Wien, am 18.08.2000/hr

Die weiteren Verhandlungstage vor dem Unabhängigen Verwaltungssenat
Niederösterreich, die Gendarmerierazzia vom 17.01.2000 im Afrikaner-Haus
Nr. 3 des Flüchtlingslagers Traiskirchen betreffend, wurden für >
Dienstag, den 22.08.2000, ab 09.00 Uhr (open end)

Mittwoch, den 23.08.2000, ab 09.00 Uhr bis ca. 17.00 Uhr

sowie voraussichtlich, jedoch NOCH NICHT FIX !, für

Freitag, den 25.08.2000, ab 09.00 Uhr (open end)
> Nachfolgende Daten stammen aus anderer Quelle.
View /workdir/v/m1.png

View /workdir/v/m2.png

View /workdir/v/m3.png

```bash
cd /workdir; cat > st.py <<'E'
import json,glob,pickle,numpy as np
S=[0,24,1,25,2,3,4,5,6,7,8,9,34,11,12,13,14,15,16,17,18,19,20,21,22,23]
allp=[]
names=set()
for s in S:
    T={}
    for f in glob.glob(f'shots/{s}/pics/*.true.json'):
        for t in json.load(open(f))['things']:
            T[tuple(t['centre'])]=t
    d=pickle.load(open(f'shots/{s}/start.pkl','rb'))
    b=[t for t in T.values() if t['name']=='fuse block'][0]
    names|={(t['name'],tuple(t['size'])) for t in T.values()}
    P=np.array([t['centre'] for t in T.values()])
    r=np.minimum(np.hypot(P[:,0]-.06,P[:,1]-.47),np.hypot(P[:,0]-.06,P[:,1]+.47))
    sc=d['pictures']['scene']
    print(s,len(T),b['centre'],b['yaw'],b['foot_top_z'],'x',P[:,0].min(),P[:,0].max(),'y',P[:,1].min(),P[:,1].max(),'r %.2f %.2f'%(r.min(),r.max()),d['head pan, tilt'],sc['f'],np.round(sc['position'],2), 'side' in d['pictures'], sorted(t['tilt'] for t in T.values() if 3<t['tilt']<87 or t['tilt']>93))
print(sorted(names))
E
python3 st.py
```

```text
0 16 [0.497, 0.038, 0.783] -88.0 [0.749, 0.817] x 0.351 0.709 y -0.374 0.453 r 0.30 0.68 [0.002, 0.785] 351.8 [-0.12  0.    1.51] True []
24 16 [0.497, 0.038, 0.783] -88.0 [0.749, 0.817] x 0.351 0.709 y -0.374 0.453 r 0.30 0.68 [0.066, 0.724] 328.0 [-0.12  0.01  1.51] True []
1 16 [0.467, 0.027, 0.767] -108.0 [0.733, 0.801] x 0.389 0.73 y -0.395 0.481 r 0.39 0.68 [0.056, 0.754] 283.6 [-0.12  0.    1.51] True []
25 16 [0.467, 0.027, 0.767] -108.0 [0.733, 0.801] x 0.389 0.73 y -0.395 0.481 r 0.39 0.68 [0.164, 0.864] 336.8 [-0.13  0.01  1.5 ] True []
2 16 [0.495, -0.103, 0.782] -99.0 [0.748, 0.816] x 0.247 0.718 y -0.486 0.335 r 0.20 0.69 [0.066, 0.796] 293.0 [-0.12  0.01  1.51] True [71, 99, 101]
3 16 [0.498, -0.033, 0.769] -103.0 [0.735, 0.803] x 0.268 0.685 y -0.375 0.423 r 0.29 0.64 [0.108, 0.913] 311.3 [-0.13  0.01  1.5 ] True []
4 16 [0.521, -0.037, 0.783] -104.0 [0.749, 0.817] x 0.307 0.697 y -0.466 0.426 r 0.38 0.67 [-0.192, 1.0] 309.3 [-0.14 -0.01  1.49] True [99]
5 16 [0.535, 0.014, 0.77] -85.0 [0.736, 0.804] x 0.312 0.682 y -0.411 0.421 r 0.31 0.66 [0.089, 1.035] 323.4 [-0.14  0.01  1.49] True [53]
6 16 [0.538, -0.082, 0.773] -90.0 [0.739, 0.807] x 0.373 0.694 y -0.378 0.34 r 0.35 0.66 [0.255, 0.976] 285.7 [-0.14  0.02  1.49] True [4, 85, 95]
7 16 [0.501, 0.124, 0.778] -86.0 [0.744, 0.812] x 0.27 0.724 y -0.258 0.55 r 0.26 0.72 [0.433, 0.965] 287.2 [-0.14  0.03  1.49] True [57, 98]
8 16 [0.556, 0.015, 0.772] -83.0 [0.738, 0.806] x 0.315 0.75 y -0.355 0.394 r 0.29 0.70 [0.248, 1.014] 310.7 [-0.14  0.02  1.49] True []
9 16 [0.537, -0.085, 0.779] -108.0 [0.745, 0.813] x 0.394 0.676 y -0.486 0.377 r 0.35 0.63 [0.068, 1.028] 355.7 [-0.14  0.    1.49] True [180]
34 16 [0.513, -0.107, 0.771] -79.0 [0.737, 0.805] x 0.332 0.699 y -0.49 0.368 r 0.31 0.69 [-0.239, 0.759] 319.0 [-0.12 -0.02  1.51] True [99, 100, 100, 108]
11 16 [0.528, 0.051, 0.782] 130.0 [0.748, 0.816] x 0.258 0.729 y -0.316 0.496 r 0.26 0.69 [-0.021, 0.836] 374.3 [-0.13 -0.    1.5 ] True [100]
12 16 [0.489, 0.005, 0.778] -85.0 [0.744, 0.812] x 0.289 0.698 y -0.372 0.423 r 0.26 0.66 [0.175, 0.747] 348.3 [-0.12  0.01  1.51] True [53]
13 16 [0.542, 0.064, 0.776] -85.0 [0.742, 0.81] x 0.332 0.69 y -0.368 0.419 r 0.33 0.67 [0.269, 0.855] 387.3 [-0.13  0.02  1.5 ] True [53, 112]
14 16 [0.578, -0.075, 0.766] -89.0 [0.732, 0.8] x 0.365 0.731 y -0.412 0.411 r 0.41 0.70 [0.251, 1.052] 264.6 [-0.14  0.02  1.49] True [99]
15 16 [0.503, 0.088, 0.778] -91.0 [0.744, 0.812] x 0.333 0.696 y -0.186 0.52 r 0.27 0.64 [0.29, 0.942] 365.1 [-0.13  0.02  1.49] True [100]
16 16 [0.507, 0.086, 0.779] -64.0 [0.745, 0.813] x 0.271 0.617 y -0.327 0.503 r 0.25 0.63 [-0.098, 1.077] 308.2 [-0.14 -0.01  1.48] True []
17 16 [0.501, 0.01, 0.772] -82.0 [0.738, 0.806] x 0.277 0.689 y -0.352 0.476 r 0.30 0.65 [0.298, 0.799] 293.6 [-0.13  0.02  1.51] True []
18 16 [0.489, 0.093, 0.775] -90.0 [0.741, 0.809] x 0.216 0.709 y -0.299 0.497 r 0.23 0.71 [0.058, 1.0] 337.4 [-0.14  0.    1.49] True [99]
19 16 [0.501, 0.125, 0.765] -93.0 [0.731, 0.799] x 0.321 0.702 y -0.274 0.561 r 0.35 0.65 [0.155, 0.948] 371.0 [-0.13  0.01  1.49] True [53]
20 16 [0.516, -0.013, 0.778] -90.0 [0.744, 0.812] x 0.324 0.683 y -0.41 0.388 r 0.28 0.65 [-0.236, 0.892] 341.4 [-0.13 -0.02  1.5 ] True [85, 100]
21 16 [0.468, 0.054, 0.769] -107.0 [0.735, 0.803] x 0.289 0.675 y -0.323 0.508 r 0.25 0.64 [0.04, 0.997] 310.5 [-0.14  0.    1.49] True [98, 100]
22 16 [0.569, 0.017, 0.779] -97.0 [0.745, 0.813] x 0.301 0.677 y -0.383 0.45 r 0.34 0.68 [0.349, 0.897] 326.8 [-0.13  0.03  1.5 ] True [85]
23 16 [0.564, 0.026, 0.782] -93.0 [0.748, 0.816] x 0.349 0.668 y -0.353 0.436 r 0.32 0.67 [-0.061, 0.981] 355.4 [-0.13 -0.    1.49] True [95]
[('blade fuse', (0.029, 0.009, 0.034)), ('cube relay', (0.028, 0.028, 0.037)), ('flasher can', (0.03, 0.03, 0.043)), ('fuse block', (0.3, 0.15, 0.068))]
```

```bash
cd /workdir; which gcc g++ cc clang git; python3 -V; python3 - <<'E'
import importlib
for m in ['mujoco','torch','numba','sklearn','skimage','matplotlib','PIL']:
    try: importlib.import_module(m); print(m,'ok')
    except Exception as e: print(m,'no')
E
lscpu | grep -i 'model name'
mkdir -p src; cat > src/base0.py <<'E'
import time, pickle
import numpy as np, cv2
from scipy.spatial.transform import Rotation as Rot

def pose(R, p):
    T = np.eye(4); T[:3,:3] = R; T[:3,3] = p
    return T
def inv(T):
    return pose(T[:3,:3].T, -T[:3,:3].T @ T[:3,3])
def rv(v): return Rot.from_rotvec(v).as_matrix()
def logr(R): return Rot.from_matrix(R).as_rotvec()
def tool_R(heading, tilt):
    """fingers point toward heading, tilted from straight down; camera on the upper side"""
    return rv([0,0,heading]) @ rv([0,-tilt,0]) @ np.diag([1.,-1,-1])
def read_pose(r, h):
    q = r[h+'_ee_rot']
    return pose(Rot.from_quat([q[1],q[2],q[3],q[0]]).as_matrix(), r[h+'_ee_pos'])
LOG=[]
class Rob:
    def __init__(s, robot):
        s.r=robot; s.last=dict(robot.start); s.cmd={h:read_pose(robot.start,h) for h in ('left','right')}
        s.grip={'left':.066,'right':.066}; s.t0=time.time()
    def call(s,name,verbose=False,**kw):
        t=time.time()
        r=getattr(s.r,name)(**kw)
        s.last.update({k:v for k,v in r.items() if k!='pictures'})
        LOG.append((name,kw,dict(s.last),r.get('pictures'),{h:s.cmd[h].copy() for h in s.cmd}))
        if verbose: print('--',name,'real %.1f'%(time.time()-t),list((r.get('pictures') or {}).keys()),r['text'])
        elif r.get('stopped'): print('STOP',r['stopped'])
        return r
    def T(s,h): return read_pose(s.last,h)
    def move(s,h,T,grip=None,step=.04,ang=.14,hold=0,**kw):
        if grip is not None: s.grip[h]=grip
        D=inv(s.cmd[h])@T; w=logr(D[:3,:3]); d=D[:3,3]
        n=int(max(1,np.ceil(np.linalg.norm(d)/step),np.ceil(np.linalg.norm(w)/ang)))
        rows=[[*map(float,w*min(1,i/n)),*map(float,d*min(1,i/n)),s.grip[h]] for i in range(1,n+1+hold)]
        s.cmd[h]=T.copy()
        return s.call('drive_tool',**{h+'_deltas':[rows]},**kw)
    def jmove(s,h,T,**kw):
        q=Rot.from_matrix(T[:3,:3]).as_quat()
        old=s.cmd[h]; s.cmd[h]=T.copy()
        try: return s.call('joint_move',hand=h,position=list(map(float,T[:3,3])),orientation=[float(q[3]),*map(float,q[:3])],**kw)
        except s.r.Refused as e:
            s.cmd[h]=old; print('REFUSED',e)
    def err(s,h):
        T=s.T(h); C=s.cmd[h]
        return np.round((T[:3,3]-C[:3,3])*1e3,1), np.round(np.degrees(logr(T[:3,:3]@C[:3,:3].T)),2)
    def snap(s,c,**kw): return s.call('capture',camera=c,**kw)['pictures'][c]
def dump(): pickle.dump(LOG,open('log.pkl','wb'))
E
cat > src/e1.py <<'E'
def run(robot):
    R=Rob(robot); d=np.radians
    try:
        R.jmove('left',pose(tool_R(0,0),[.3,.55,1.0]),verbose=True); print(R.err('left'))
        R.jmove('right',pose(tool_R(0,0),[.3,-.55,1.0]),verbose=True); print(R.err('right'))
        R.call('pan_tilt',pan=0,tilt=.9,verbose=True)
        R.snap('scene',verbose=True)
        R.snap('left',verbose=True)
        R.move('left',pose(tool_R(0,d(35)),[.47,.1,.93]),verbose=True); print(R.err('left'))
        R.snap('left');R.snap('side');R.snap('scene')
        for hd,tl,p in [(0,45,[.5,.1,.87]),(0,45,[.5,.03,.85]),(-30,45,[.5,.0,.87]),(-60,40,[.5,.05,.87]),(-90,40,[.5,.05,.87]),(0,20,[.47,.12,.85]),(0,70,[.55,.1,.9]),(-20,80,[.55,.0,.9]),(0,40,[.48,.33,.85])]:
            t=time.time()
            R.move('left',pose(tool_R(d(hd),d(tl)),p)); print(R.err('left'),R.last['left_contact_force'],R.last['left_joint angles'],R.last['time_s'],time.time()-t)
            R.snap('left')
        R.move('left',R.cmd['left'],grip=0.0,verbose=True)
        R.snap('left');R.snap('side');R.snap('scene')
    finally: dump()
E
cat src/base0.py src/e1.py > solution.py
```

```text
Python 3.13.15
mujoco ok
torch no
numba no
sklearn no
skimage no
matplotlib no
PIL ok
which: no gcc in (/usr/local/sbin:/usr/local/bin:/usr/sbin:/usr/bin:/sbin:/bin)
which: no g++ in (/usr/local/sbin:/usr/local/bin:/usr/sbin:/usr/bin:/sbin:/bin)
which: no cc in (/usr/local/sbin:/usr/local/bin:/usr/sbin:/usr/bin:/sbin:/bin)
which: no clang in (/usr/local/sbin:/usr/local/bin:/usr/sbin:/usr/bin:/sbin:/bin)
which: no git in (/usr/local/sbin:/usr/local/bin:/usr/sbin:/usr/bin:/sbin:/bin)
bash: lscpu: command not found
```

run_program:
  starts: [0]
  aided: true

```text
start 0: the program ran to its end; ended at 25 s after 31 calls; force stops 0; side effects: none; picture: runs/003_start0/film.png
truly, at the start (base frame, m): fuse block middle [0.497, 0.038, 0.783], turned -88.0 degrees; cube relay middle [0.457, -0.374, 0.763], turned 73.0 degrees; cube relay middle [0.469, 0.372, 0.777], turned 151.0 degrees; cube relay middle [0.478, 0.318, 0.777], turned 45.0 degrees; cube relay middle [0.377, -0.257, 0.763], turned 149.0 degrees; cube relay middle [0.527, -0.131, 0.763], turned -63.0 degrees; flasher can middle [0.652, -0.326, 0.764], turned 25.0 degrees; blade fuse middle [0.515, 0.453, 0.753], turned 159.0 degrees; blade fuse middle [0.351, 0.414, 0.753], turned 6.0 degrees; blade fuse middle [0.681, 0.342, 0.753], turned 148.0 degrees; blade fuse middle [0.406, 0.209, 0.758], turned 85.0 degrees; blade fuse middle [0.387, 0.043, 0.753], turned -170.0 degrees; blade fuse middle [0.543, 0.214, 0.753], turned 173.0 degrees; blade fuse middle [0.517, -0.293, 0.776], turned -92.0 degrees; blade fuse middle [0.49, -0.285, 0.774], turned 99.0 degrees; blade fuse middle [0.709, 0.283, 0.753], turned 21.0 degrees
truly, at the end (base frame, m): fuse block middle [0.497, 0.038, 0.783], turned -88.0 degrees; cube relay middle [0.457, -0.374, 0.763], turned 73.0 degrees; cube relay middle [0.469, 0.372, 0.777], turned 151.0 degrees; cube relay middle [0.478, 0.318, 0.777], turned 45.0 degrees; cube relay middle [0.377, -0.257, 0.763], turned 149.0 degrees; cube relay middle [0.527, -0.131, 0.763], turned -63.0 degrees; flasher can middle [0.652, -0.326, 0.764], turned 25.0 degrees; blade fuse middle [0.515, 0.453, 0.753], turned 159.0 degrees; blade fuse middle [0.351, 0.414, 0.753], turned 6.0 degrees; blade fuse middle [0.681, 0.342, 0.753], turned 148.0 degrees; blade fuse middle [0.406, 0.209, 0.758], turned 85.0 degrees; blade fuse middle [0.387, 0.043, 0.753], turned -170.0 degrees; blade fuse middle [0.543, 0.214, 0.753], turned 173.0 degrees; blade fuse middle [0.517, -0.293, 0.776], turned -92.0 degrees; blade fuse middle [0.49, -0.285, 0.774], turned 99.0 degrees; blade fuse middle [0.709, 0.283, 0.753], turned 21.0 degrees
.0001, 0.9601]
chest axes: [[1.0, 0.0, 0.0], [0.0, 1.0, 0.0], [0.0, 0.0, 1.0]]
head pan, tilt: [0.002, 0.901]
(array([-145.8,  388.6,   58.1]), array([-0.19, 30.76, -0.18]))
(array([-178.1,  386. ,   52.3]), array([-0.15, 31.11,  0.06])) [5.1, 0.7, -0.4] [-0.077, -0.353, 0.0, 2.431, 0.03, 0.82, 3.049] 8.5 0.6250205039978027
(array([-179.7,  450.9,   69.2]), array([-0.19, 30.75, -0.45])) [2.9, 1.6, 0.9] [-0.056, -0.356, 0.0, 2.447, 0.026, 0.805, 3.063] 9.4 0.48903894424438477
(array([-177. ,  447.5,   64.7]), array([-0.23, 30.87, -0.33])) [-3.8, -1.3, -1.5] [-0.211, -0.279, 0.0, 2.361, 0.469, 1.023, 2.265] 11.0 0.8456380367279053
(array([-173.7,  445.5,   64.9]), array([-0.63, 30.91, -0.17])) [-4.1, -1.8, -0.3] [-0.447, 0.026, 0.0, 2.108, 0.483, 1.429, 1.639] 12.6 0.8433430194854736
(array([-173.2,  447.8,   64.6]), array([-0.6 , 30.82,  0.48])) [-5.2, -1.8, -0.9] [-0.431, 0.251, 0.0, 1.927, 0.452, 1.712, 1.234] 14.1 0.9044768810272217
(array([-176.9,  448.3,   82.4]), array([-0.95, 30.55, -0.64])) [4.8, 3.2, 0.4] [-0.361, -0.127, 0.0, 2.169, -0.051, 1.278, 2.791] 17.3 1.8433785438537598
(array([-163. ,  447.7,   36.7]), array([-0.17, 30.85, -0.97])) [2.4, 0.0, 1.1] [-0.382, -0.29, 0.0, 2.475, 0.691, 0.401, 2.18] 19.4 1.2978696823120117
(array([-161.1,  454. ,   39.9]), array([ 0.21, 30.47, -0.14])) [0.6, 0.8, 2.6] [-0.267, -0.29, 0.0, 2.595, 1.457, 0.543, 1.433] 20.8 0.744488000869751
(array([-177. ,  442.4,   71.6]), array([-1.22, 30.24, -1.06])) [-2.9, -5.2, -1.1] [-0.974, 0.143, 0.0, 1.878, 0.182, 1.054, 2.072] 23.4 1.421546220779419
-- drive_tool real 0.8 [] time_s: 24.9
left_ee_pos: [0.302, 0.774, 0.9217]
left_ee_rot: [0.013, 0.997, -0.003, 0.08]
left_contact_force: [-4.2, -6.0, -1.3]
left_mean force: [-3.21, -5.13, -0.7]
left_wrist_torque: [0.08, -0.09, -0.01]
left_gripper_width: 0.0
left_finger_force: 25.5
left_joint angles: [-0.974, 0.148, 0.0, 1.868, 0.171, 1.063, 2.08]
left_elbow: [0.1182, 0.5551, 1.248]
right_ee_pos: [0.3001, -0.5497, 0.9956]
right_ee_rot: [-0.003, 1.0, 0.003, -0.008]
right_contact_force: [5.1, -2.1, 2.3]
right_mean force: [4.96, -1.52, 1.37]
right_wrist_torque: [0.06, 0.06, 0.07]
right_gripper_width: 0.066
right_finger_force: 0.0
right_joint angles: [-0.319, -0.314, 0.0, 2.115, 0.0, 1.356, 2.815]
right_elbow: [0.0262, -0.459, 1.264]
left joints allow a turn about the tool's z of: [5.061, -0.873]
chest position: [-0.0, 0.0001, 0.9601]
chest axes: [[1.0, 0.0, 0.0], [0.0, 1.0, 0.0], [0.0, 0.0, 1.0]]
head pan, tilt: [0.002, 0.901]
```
angesetzt, und zwar jeweils in St. Pölten, Wiener Straße 54, 6. Stock,
Zimmer 621.

Thematisch wird es am Dienstag und Mittwoch um die Vorfälle im Erdgeschoß
>des betroffenen Afrikanerhauses ("Blackbox") sowie auch im nahe dem Lager
gelegenen Café "Ali" gehen, wozu jeweils zwei betroffene Beschwerdeführer
einvernommen werden.
Jeweils im Anschluß daran werden noch ein bis zwei der bislang von der
belangten Behörde bekanntgegebenen, einsatzbeteiligten Beamten vernommen
werden.

Damit werden die Einvernahmen der betroffenen Beschwerdeführerinnen und
Beschwerdeführer vorerst abgeschlossen sein, die Verhandlungen jedoch noch
keineswegs: In weiterer Folge stehen die Einvernahmen von noch ca. 15
weiteren, bislang bekannten Beamten, der Einsatzleiter, der Lagerleitung
sowie noch verschiedener Betroffener, die nicht selbst Beschwerdeführer
sind, und einiger weiterer Zeugen auf dem Programm.
Mit einem Abschluß der mündlichen Verhandlungen wird daher vor Mitte
September wohl kaum zu rechnen sein.

Interessierte sind weiterhin herzlich eingeladen, an den laufenden
Verhandlungen als Publikum teilzunehmen.

Mit freundlichen Grüßen.

Roland HERMANN
für Dr. Wolfgang RAINER



ÖKOLI-Ökologische Linke
Postfach 28
A-1153 Wien
oekoli_wien@gmx.net

Solltet ihr an unseren spansischen/französischen/englischen Aussendungen
interessiert sein, um diese weiterzuverbreiten, meldet euch!




Die Minister warnen!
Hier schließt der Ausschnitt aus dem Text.